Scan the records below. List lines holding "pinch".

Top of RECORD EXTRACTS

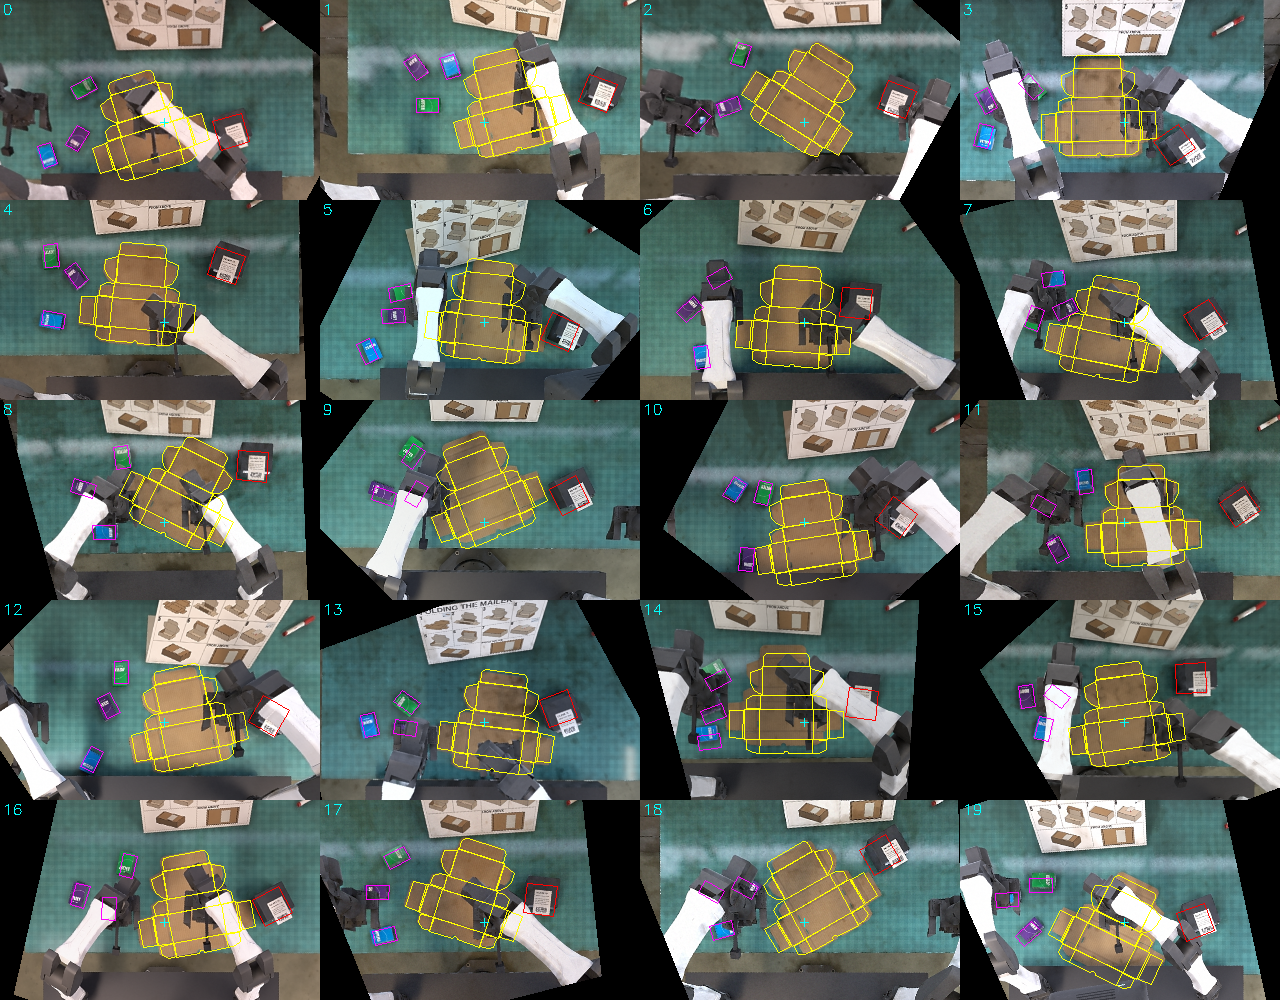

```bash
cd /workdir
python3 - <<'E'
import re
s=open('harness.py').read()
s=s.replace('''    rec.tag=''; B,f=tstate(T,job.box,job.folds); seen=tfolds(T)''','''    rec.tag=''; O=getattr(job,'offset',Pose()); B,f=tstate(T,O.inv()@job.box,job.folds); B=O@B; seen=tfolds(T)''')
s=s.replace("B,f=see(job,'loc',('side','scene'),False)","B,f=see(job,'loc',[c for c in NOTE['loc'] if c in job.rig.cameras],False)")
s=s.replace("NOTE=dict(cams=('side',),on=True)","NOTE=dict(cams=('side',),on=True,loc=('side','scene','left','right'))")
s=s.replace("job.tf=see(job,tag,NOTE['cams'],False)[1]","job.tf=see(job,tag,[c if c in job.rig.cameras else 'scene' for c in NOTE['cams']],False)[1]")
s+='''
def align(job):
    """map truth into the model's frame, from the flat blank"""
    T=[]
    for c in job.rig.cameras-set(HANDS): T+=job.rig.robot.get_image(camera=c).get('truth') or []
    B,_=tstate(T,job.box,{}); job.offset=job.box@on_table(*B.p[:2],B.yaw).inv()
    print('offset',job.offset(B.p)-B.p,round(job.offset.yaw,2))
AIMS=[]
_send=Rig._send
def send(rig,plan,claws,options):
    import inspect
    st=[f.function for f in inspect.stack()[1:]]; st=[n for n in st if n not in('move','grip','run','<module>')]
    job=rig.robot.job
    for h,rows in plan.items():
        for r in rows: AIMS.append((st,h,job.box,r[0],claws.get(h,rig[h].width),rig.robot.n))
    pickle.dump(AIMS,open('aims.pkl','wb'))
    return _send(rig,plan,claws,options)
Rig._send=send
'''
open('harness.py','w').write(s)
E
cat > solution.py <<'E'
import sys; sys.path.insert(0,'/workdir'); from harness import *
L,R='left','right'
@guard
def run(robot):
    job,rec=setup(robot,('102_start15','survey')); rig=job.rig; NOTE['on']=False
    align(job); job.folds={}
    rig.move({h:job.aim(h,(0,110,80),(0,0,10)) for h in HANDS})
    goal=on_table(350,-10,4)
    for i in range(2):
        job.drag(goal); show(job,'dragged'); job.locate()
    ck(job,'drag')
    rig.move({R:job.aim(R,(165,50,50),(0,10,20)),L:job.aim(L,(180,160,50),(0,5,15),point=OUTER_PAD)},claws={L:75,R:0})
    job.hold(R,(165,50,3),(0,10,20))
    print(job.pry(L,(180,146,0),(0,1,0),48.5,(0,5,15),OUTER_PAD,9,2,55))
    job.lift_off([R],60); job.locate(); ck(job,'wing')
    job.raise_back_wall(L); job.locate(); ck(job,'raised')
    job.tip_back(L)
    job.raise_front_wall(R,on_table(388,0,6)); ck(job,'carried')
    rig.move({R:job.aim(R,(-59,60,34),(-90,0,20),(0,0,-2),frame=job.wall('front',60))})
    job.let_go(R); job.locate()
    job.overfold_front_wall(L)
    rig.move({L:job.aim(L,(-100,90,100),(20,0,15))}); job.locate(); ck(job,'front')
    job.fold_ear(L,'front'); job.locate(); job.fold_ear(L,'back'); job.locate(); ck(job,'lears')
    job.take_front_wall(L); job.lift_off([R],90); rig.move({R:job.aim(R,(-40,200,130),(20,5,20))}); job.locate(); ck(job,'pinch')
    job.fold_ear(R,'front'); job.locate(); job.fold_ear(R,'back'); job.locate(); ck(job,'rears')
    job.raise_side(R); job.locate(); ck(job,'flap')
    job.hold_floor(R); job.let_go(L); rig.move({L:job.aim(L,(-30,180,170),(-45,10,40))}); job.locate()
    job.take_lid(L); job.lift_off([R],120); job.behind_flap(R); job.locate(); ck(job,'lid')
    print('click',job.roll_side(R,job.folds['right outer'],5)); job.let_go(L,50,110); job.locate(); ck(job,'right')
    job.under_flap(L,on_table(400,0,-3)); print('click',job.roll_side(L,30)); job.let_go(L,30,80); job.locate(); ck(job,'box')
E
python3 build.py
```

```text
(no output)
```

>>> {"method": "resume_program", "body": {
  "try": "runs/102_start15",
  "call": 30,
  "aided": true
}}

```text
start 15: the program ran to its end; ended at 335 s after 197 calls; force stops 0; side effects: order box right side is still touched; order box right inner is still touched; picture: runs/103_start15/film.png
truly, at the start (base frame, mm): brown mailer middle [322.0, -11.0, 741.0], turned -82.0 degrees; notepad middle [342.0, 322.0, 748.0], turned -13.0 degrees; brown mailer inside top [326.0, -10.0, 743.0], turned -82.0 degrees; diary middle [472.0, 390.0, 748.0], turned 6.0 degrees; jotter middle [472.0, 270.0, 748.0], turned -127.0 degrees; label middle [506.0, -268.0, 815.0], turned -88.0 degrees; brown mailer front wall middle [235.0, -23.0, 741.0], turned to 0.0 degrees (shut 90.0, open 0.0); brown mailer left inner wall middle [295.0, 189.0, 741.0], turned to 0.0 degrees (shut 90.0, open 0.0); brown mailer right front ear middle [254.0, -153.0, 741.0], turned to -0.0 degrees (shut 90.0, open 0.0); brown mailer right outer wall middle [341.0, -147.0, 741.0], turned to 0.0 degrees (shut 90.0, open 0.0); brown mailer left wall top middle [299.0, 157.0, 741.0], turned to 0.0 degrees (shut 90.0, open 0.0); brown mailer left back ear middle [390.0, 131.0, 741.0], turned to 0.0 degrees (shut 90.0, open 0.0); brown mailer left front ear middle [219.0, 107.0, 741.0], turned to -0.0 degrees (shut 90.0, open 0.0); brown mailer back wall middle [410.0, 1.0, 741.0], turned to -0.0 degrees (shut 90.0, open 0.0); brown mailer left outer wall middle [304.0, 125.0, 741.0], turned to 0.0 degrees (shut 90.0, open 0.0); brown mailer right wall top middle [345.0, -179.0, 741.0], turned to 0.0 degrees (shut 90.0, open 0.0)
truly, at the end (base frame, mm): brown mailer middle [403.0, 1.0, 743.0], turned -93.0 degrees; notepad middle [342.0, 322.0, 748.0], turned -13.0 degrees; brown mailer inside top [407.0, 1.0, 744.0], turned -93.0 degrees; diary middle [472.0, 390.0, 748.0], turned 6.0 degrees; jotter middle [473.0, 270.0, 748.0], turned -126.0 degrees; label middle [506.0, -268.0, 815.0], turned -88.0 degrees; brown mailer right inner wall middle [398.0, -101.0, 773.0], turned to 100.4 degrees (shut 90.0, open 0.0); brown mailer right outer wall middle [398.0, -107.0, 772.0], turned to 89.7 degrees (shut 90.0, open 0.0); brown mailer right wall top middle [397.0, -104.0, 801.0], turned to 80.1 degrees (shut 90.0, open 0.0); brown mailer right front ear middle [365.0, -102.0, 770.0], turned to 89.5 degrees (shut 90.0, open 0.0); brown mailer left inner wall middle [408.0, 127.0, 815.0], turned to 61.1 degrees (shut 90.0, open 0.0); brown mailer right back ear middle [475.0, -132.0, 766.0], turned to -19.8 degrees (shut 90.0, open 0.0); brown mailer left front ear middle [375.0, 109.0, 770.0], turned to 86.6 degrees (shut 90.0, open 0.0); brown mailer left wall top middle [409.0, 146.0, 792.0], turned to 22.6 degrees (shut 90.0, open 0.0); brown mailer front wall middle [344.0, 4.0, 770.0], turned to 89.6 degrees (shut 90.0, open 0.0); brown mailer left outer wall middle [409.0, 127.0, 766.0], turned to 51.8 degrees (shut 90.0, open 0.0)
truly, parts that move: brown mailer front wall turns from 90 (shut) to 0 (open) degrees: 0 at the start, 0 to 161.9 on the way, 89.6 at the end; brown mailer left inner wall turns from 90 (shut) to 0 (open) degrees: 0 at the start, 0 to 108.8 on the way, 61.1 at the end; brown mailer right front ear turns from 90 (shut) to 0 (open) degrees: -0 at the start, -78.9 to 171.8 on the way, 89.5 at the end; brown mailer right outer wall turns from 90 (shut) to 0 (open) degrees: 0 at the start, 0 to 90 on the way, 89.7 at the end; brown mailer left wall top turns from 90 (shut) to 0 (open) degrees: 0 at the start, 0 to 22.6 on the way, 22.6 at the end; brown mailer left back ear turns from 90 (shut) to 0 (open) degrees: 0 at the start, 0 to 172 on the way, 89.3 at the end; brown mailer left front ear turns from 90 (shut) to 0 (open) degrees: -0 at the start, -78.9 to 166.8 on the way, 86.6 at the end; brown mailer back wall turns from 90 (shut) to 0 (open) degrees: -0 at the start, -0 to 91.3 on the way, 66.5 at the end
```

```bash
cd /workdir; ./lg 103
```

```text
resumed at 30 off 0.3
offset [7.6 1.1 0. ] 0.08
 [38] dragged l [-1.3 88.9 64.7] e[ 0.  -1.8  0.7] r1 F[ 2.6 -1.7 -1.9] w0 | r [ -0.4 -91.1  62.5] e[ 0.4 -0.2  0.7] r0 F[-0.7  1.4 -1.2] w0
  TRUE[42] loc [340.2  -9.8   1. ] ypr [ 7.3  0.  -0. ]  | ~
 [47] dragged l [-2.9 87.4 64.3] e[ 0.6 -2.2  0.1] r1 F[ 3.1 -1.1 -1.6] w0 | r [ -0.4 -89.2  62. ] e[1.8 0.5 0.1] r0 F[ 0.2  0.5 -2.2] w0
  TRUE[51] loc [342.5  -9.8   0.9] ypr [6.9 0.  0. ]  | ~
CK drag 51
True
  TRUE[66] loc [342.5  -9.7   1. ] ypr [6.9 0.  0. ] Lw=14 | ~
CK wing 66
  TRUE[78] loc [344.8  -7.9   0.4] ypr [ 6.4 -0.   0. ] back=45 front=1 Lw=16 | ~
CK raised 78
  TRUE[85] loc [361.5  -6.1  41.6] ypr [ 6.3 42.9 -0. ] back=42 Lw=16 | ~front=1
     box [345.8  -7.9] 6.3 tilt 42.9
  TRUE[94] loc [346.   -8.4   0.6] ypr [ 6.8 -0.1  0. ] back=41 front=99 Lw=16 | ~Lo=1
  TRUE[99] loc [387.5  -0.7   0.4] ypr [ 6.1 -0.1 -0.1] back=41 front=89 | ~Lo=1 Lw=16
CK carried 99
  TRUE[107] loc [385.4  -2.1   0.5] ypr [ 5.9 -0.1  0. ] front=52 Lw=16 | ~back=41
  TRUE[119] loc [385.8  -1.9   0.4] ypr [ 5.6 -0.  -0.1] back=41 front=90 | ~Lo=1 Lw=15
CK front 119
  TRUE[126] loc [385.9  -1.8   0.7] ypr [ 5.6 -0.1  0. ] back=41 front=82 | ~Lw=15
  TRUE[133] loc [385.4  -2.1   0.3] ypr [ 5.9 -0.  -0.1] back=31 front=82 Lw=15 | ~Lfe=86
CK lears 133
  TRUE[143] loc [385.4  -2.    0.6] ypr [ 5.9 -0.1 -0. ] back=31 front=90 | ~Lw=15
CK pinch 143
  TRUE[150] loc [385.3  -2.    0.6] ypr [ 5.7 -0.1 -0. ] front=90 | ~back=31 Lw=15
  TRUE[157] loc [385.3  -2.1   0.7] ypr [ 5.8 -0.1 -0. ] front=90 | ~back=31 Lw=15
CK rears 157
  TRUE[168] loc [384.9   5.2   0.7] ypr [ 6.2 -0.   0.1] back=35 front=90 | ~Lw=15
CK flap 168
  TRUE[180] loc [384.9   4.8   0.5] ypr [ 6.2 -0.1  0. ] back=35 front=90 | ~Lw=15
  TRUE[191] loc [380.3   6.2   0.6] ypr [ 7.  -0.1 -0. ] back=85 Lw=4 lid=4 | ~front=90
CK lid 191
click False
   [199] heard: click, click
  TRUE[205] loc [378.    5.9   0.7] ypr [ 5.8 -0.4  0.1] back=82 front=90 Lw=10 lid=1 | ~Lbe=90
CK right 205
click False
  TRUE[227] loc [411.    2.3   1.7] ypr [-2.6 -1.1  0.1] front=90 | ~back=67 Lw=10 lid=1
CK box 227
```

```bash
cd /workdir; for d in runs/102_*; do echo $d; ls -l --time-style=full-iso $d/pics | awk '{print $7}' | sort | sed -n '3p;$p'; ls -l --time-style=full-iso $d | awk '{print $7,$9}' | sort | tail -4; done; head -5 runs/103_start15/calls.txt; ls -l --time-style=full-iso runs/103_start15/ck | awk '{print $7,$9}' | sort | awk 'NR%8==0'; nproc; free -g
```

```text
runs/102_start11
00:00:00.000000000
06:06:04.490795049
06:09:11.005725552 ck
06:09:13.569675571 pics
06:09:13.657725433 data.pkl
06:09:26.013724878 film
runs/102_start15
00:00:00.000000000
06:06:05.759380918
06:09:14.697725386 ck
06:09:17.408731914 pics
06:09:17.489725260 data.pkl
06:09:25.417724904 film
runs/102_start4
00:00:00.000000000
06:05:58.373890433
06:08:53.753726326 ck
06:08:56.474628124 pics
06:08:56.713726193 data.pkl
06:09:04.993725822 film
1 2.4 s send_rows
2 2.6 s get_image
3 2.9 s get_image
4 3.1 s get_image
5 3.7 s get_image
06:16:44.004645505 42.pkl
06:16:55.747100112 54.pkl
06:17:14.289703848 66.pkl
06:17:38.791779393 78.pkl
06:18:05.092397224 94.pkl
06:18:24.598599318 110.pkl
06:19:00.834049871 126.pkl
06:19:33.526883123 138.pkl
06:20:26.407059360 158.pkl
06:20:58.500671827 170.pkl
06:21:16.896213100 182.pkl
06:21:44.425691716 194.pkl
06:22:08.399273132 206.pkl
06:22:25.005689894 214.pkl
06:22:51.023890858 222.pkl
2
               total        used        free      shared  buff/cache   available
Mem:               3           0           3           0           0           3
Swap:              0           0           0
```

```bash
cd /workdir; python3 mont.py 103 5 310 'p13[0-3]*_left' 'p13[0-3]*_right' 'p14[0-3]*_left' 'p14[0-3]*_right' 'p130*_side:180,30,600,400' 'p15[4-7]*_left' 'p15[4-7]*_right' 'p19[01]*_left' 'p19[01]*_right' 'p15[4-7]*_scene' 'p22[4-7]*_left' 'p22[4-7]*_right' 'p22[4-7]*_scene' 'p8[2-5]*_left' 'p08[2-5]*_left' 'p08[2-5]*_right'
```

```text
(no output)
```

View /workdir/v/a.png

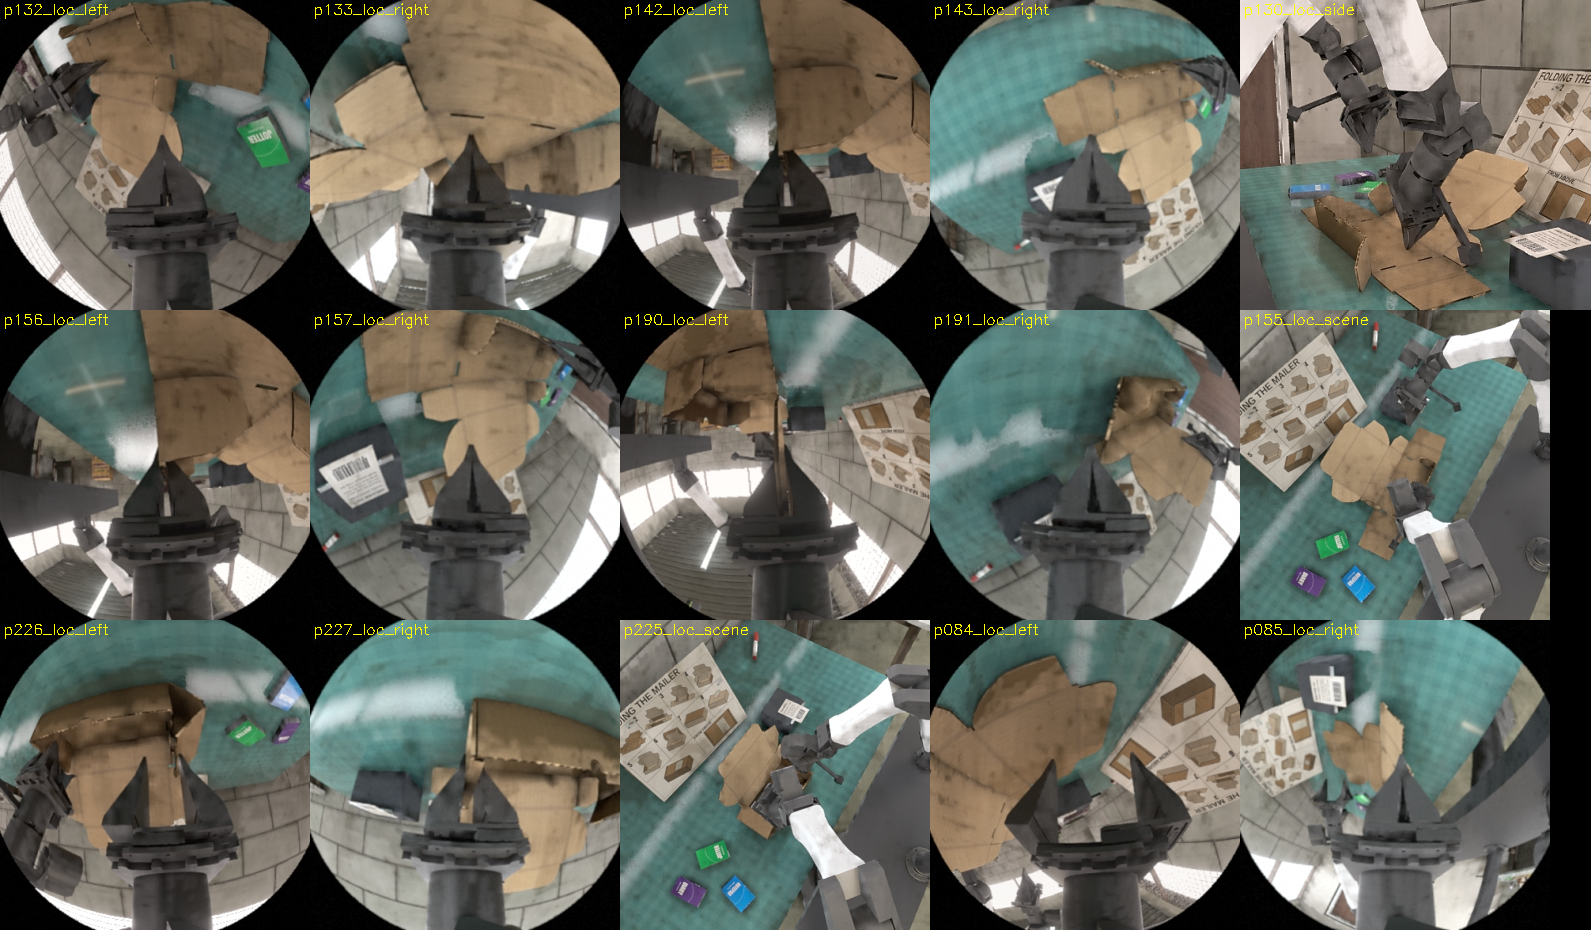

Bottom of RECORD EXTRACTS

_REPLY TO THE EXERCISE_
    job.take_front_wall(L); job.lift_off([R],90); rig.move({R:job.aim(R,(-40,200,130),(20,5,20))}); job.locate(); ck(job,'pinch')
CK pinch 143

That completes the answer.